Yes — for what they do well. Aggregators are strong discovery and delivery infrastructure, especially for a new kitchen that needs trial fast. The mistake is treating them as your whole marketing plan. Keep them for reach and logistics, but run owned channels — Google Business Profile, Instagram, WhatsApp — alongside, so your repeat business flows to a relationship and a margin you actually control.
Claim and fully complete your Google Business Profile: correct category, hours, full menu, ordering and booking links, and photos. Then keep it active — add fresh photos weekly, post specials, earn recent reviews, and answer questions yourself. Google rewards complete, current, well-reviewed listings in the local ‘near me’ map pack, which is exactly where hungry people nearby are searching at mealtime.
Post craving-led, sound-on Reels — cheese pulls, chai pouring, a knife through a dessert — shot vertical, close, and in good natural light. Mix in the place and people: latte art, a packed brunch, the owner plating. Always geotag and name your dish and neighbourhood so locals find you, and repost guest photos and videos as high-trust user-generated content.

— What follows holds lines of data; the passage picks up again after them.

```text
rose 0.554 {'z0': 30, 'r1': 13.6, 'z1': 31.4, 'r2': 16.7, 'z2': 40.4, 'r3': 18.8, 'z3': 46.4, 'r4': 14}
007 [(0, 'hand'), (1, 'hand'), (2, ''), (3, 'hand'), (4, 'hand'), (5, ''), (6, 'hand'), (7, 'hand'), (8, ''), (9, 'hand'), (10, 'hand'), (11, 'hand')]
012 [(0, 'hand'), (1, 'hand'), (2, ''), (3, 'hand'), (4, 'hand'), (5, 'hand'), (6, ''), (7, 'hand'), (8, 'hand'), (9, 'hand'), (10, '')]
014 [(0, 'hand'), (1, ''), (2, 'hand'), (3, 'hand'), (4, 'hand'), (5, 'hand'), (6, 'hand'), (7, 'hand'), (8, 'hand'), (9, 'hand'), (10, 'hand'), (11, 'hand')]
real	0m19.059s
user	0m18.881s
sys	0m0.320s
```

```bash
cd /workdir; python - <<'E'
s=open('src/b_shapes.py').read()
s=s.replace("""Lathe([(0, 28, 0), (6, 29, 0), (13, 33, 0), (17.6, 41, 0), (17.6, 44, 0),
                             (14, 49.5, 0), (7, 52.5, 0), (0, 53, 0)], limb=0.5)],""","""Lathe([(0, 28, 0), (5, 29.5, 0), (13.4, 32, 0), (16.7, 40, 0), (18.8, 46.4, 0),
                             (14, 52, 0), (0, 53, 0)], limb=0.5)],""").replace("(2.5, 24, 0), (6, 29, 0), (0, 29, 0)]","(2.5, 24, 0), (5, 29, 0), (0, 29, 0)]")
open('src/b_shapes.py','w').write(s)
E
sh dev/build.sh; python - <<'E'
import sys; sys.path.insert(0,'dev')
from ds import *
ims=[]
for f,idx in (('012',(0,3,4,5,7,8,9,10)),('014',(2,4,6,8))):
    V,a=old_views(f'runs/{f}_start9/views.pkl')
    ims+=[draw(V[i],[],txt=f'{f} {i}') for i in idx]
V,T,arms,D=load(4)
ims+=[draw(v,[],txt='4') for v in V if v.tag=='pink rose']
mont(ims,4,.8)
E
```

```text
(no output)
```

Capture an opt-in whenever someone orders direct or dines in, then use WhatsApp respectfully — not as spam. Send a weekend special, a birthday dessert offer, a quiet-Tuesday nudge, or a ‘your usual is back’ message. Because WhatsApp open rates in India far exceed email, it’s the cheapest way to bring an existing customer back without paying an aggregator to acquire them all over again.
Ask at the right moment — a happy table, the bill, or a follow-up WhatsApp — with a direct link to your Google profile to remove friction. Reply to every review, good or bad, in a genuine human voice. Aim for steady recency rather than a one-time burst, because fresh, real reviews signal a living, loved place and lift your map ranking. Never buy reviews; it risks your listing.